結論から言うと、「やめとけ」は半分正しくて、半分は人によります。
この記事では、なぜそう言われるのかを構造として説明したうえで、
「続けたほうがいい人」と「移ったほうがいい人」を分ける判断基準を整理します。
中小代理店でのテレアポ営業から、大手代理店での実務まで経験してきた立場から書いています。

目次

なぜ「広告代理店 やめとけ」と言われるのか

締め切りが「今日」と「明日」しかない

代理店の仕事には、独特の時間感覚があります。
代理店時間での「今日中」は「翌日の始業まで」と読み替えることが業界内の常識ですし
提案資料や報告資料の締め切りは、たいてい夜に話が来て「リミットは明日まで」であったりします。

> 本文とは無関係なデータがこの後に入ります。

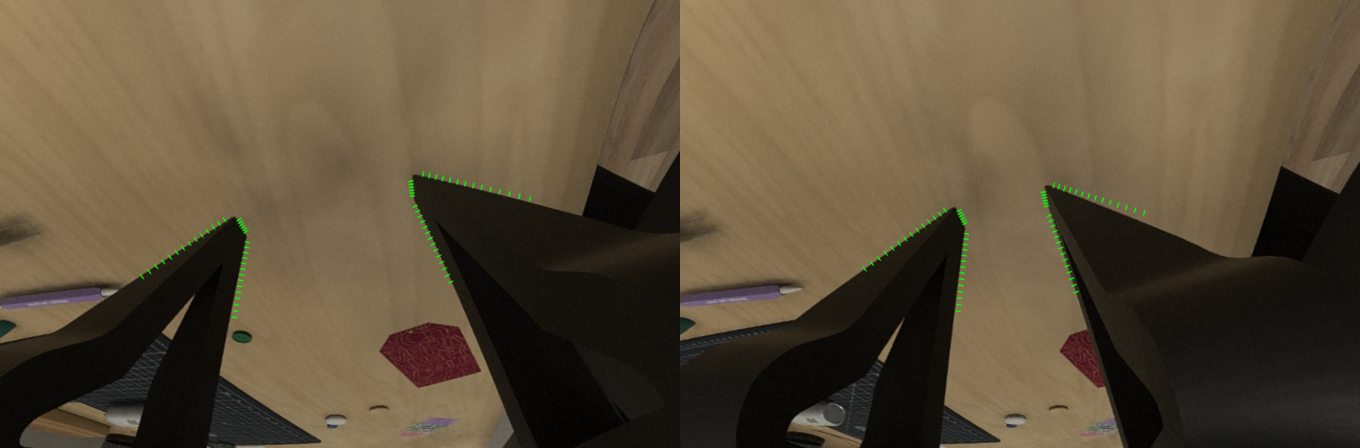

前日の夜、下手をすれば当日の深夜まで手を動かすことになる。これが月に何度もある。
慣れてくると耐性はつきますが、耐性がつくこと自体が異常と言えば異常です。

顧客の期待値を超えられなかったときの重さ

数字が未達だったときのつらさは、実はそこまでではありません。
本当にこたえるのは、自分の専門性やプロフェッショナリズムを発揮しきれずに、
顧客をがっかりさせてしまったと感じる瞬間です。
数字は挽回できますが、「この人に任せて大丈夫か」という信頼の揺らぎは、簡単には取り戻せません。

オーダーがフワフワしているときの消耗

顧客からの要望が明確ならまだいい。
「なんとなくこういう感じにしたい」というオーダーを、こちらで輪郭を作って形にしていく仕事は、精神的な体力を削ります。
社内に知見がある領域ならまだしも、誰も答えを持っていないときは、
媒体社や関係各社にまで声をかけて情報を集めることになります。
答えのない問いに、自分で答えを作りにいく仕事です。

割に合わない仕事から抜けられない構造

作業量に対して収益が明らかに見合わない案件は、
代理店であれば一度は経験します。
それでも「この顧客を落とすわけにはいかない」という理由で、疲弊しながら続けてしまう。
個人の意思決定ではなく、構造として抜けにくい仕組みになっていることが多いです。

「昇進の天井」と「AIへの不安」

もう一つ、数字には出にくいキツさがあります。
ある程度のところまで活躍できても、上のポストが詰まっていて昇進が見えないという壁。
そして、AIの台頭で、自分が積み上げてきたスキルの価値がこの先どうなるのか分からないという不安です。
目の前の仕事がきついこと以上に、この「この先どうなるか分からない」という感覚のほうが、実は辞める理由として大きいのかもしれません。

それでも「全員がやめるべき」ではない理由

ここまで読むと、代理店の仕事は苦行にしか見えないかもしれません。
ですが、同じ環境にいても、消耗していく人と、むしろ力を発揮していく人がいます。

私自身が続けてきた理由を振り返ると、
専門性を身につけて「求められる人材」になりたい
という気持ちがありました。
テレアポだけをやっていた駆け出しの頃は「これを40年やるのか」と思ったこともあります。
それでも、人より得意にできる領域を持っていたいと考えていました。

一番手応えを感じるのは、自分が立てた仮説を実際に検証して、
顧客の課題を解決できたときです。自分の能力が120%発揮されている感覚——これに勝る報酬はありません。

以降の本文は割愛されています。